The Art World Fraud: Seductive or Sickening?

I wanted to not write this. So much. So much so that I’ve vocalised my disdain for platforming fraudsters and con artists directly to my own writers at FRONTRUNNER and my friends, just to avoid having to actually put pen to paper on the subject. I’ve said, out loud, that I had no interest, or stomach, for providing yet another digital megaphone for those who amount only to sad, common thieves.

But, maybe this means I should have written all this long ago.

The art world is a ripe breeding ground for shady, dishonest, even nefarious behaviours. Why is the art world such an attractive springboard for white-collar crime? I don’t think anyone could say with certainty – at least, publicly. But with opaque valuations, easily-forged documentation, showy (and shallow) “advisors”, and once-vaunted institutions sleeping on the job as they’re robbed in broad daylight (yes, I’m talking about The British Museum), it would be madness to think someone wouldn’t want to take advantage of its darker corners.

It takes panache, guts, and raw braggadocio to stage the scene. Any bad actor’s pantomime will, ultimately, fail at one of two endpoints: knowledge and money. Any con of any kind could follow this path, but the art world does hold a unique surplus of know-it-alls, who would be more than happy to make headlines for their righteous takedown of a potential charlatan. I’ve definitely imagined gleeful scenes in my head where I’m the sole discoverer of a wicked plot to forge a great artwork, holding all of the cards with which to crush the offender. Dick Tracy stuff, you know?
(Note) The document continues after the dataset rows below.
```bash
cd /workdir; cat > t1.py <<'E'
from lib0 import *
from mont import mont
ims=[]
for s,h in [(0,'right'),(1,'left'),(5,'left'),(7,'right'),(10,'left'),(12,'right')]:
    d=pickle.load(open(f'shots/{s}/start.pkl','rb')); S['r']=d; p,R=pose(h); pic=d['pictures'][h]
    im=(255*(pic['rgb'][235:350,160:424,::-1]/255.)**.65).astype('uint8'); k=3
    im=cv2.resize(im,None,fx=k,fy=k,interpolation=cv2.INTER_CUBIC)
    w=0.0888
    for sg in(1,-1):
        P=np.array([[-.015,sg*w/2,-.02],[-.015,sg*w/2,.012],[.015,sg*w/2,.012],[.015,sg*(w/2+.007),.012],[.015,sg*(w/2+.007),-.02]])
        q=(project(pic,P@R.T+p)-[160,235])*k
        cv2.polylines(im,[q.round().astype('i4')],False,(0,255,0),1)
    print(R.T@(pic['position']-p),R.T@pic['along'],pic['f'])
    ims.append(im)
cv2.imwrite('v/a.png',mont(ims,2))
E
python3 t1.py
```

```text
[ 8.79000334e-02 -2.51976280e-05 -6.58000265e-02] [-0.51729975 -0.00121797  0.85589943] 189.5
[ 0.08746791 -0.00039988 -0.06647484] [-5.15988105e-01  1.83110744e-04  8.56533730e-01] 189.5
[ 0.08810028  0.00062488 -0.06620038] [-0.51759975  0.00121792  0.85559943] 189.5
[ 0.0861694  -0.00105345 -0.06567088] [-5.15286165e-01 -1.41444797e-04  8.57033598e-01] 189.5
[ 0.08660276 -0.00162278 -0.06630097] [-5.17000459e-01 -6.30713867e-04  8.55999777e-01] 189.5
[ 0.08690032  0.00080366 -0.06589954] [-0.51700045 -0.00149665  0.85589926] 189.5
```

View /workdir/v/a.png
But this is, after all, the Golden Age of the Grifter. And trust me, the art world hasn’t had some terrible burden lifted from itself, even as people like Philbrick, Rosales and Sorokin (a.k.a Delvey) have felt the icy touch of law enforcement. In fact, the public keeps clawing for more of these figures, as if they represent the “rest” of us, trying to outsmart the “system.” The mainstream/global press has failed – miserably – in its coverage of these scandals, in positioning the offenders as innocent bystanders “caught up in the swirl of it all”, with zero push for personal accountability. Netflix is always waiting for the next one, and objectively terrible programmes like Inventing Anna and Made You Look: A True Story About Fake Art keep on coming (make them stop, PLEASE.)

So, as I keep rolling my eyes further backward at these headline-hogging shills wanting to capitalise on their boneheaded ventures, it’s time for a confession. Forgive me, reader, for I have sinned. Well, not so much that the FBI had come knocking at my door. In my distant, gallerina-girl past almost 20 years ago, I inflated the price of a print – commonly available, today, on eBay in a similar condition for about $1,000 USD – by roughly ten times its actual value. Who were the unfortunate souls who fell for my showmanship? A very lovely, very trusting couple visiting from Connecticut.

No, I did not deserve the outrageous commission I got from that sale. No, I did not finely detail and trace the picture’s provenance from beginning to end with due diligence. No, I did not care (at the time) that I was practically running away with their money. And no, I don’t think they will ever realise that they had been gouged so deeply on a throwaway print that one could find (almost) at a Pottery Barn.

Am I, then, casting stones in a glass house when I denigrate these high-profile scammers? Or maybe I, too, hold a deep fascination into the motives and minds of these grotesque creatures, hoping that a larger veil of justice will – perhaps – descend over them. Maybe someday. Maybe never. Maybe that’s what makes the figure of the fraudster so hypnotic: the seductive and the sickness living in one form.

I think some would call that…art.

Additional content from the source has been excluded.